Bernard Cornwell – 1803 09 Sharpe’s Triumph

The General had left Sharpe alone by the gun, all but for the dead and dying men and the trooper who was trying to staunch Diomed’s wound with a rag. Sharpe laughed suddenly, startling the trooper.

“He didn’t even say thank you,” Sharpe said aloud.

“What, sahib?” the trooper asked.

“You don’t call me sahib,” Sharpe said.

“I’m just another bloody soldier like you. Good for bloody nothing except fighting other people’s battles.

And ten to one the buggers won’t thank you.” He was thirsty so he opened one of the General’s canteens and drank from it greedily.

“Is that horse going to live?”

The Indian did not seem to understand everything Sharpe said, but the question must have made some sense for he pointed at Diomed’s mouth.

The stallion’s lips were drawn back to reveal yellow teeth through which a pale pink froth seeped. The Indian shook his head sadly.

“I bled that horse,” Sharpe said, ‘and the General said he was greatly obliged to me. Those were his very words, “greatly obliged”. Gave me a bloody coin, he did. But you save his life and he doesn’t even say thank you! I should have bled him, not his bloody horse. I should have bled him to bloody death.” He drank more of the water and wished it were arrack or rum.

“You know what the funny thing is?” he asked the Indian.

“I didn’t even do it because he was the General. I did it because I like him. Not personally, but I do like him. In a strange sort of way. I wouldn’t have done it for you. I’d have done it for Tom Garrard, but he’s a friend, see?
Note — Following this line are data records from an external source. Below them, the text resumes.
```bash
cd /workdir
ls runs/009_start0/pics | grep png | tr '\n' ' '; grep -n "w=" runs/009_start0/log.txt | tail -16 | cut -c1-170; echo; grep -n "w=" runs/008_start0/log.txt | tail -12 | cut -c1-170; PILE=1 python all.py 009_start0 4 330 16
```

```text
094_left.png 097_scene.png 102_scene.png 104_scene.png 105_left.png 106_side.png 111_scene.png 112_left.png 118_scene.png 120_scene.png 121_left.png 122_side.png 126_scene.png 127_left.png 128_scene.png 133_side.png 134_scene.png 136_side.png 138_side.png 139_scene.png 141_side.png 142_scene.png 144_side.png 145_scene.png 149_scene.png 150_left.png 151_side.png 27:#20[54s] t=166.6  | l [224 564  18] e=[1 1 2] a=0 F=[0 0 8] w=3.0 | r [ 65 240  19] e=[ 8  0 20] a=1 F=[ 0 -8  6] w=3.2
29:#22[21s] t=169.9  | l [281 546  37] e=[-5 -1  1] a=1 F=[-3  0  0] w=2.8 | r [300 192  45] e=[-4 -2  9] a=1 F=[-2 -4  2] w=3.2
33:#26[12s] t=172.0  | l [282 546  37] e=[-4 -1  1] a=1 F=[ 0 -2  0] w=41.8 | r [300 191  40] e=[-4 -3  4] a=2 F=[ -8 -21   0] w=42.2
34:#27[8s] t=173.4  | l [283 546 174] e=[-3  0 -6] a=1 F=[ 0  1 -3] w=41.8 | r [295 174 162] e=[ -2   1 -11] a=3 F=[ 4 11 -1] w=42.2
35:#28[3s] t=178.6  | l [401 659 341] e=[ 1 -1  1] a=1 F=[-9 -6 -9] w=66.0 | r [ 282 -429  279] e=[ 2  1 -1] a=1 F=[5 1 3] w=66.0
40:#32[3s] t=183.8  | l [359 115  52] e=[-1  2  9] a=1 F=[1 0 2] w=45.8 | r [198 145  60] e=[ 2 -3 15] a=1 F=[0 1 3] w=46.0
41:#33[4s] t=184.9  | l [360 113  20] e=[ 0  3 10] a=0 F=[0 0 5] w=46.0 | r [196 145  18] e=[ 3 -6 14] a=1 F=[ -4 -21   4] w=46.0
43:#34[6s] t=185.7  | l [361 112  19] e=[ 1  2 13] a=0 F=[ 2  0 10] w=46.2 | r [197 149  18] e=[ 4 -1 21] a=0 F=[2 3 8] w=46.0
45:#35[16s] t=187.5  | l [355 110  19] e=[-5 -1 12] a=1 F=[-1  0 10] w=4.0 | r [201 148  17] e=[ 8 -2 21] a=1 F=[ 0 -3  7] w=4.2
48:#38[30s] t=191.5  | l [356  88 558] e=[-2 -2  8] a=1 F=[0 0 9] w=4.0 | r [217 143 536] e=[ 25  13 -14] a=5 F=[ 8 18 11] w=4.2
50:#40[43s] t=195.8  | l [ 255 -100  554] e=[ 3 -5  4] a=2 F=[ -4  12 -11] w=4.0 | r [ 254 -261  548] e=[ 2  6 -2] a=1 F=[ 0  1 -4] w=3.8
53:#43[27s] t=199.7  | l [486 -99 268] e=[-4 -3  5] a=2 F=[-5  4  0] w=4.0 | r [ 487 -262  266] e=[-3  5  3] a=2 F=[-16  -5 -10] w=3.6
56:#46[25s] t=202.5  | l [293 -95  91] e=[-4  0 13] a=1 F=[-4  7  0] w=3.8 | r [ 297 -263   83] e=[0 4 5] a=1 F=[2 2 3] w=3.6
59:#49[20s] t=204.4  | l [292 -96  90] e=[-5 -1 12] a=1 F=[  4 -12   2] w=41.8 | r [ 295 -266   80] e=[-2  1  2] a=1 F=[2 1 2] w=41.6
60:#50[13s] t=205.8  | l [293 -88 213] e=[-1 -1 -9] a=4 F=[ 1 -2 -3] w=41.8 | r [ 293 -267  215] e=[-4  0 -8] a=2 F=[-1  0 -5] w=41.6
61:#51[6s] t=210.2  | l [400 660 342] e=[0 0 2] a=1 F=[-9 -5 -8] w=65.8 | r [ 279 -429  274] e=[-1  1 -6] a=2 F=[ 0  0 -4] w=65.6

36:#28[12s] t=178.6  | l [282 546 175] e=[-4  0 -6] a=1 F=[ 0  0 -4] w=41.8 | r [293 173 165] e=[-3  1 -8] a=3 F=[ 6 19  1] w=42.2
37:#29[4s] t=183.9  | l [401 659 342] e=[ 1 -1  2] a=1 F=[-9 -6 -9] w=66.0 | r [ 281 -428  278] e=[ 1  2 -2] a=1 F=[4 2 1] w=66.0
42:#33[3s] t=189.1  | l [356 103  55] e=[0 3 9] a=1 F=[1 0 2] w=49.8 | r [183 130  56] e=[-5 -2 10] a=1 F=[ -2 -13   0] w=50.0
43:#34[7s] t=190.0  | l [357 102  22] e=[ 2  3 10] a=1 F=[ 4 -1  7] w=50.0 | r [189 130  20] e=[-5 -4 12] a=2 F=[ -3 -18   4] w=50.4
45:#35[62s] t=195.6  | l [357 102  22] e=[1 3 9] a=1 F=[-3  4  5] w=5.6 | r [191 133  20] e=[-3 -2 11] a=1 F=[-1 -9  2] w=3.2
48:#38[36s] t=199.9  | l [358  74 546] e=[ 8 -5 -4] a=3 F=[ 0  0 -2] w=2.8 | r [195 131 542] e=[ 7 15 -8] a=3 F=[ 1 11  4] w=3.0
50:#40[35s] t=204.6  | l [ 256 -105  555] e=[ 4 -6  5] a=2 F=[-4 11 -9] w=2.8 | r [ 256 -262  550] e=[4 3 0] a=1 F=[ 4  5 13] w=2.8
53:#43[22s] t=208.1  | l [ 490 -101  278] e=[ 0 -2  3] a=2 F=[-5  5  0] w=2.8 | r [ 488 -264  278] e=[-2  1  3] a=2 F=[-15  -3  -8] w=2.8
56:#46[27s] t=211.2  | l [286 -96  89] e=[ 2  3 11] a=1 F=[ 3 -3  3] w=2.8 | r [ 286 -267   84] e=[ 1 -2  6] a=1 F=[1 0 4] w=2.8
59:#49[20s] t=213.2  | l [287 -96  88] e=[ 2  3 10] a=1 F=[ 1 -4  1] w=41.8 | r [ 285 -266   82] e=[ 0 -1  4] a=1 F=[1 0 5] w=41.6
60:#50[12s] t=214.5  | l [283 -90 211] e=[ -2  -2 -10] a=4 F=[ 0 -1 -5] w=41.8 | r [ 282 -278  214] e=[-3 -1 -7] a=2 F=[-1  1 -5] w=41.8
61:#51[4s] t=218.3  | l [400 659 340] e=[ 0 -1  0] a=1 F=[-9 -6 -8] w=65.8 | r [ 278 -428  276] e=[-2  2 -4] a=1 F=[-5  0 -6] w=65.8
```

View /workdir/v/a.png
And I’d have done it for Colonel McCandless, because he’s a proper gentleman, but I wouldn’t have done it for too many others.” Sharpe sounded drunk, even to himself, but in truth he was stone cold sober in a battlefield that had suddenly gone silent beneath the westering sun. It was almost evening, but there was still enough daylight left to finish the battle, though whether Sharpe would have anything to do with the finishing seemed debatable, for he had lost his job as the General’s orderly, had lost his horse, had lost his musket and was stranded with nothing but a dented sabre.
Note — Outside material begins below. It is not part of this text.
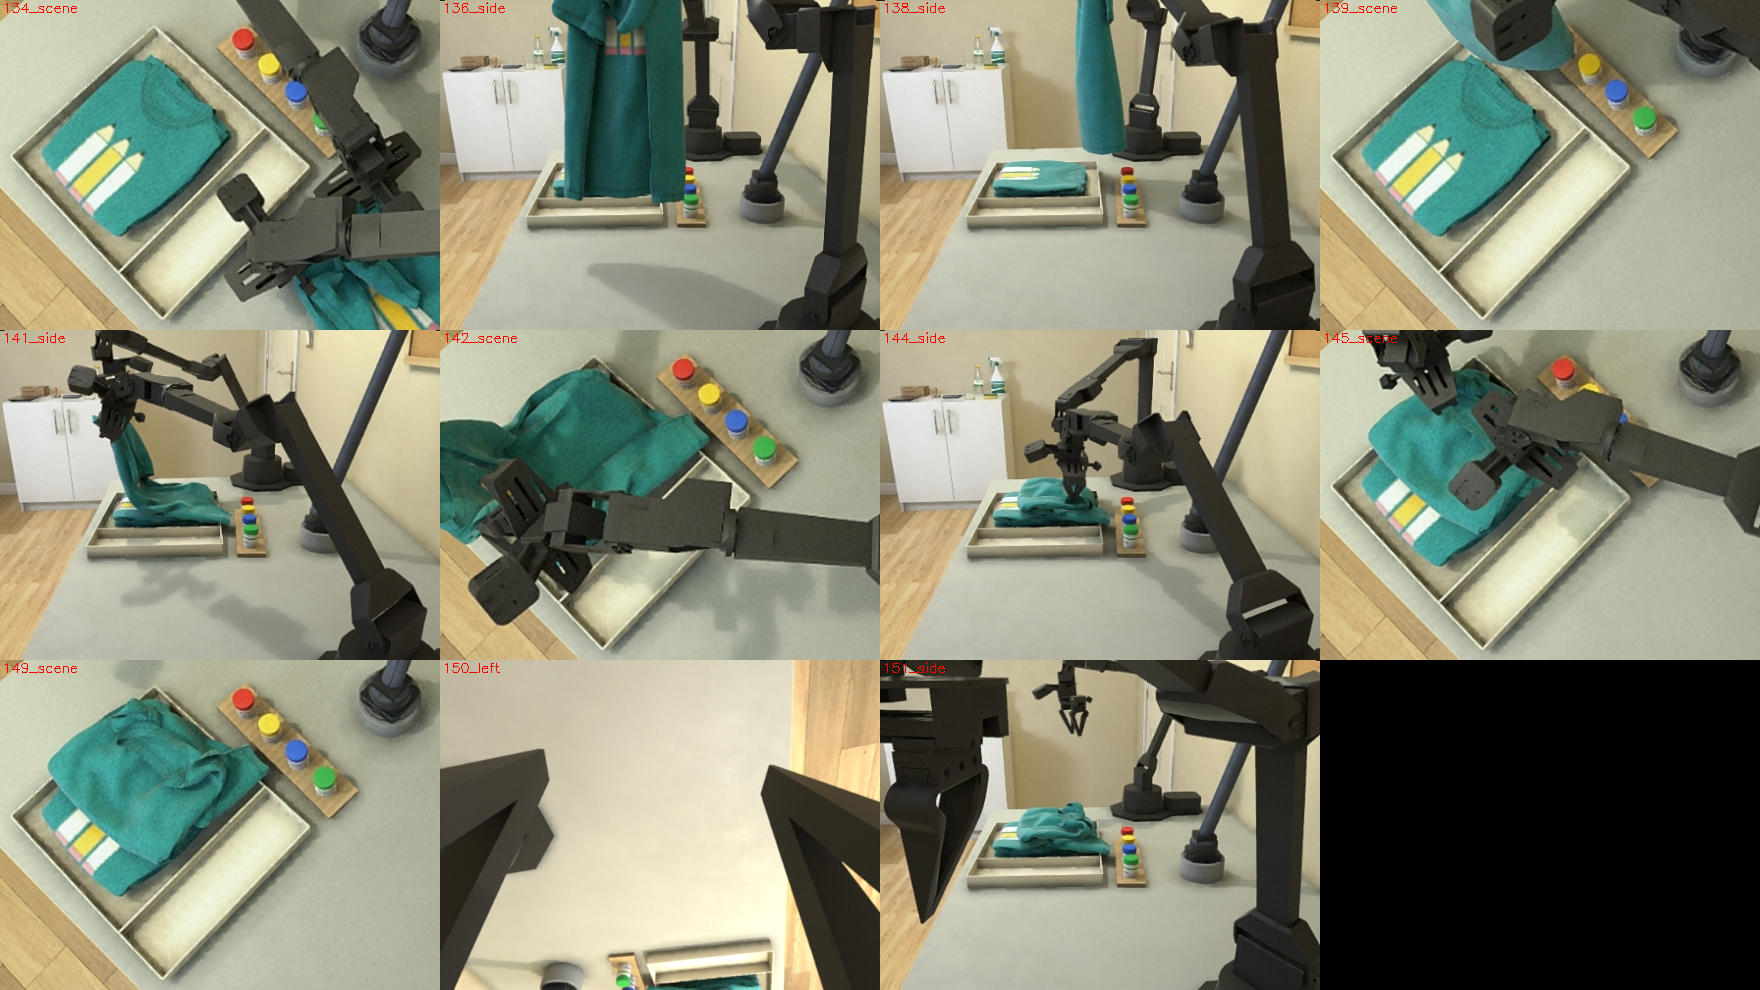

“That ain’t really true,” he confessed to the uncomprehending Indian, ‘what I said about liking him. I want him to like me, and that’s different, ain’t it? I thought the miserable bugger might make me an officer! Sod that for a hope, eh? No sash for me, lad. It’s back to being a bloody infantryman.”

He used the bloody sabre to cut a strip of cloth from the robes of a dead Arab, and he folded the strip into a pad that he pushed under his jacket to staunch the blood from the tulwar wound on his left shoulder. It was not a serious injury, he decided, for he could feel no broken bones and his left arm was unhindered. He tossed the dented sabre away, found a discarded Mahratta musket, tugged the cartridge box and bayonet off the dead owner’s belt, then went to find someone to kill.

It took half an hour to form the new line from the five battalions that had marched through the Mahratta gunfire and put Pohlmann’s right to flight, but now the five battalions faced north towards Pohlmann’s new position which rested its left flank on Assaye’s mud walls then stretched along the southern bank of the River Juah. The Mahrattas had forty guns remaining, Pohlmann still commanded eight thousand infantry and innumerable cavalry, and the Rajah of Berar’s twenty thousand infantrymen still waited behind the village’s makeshift ramparts.

Wellesley’s infantry numbered fewer than four thousand men, he had only two light guns that were serviceable and scarcely six hundred cavalrymen mounted on horses that were bone weary and parched dry.

“We can hold them!” Pohlmann roared at his men.

“We can hold them and beat them! Hold them and beat them.” He was still on horseback, and still in his gaudy silk coat. He had dreamed of riding his elephant across a field strewn with the enemy’s dead and piled with the enemy’s captured weapons, but instead he was encouraging his men to a last stand beside the river.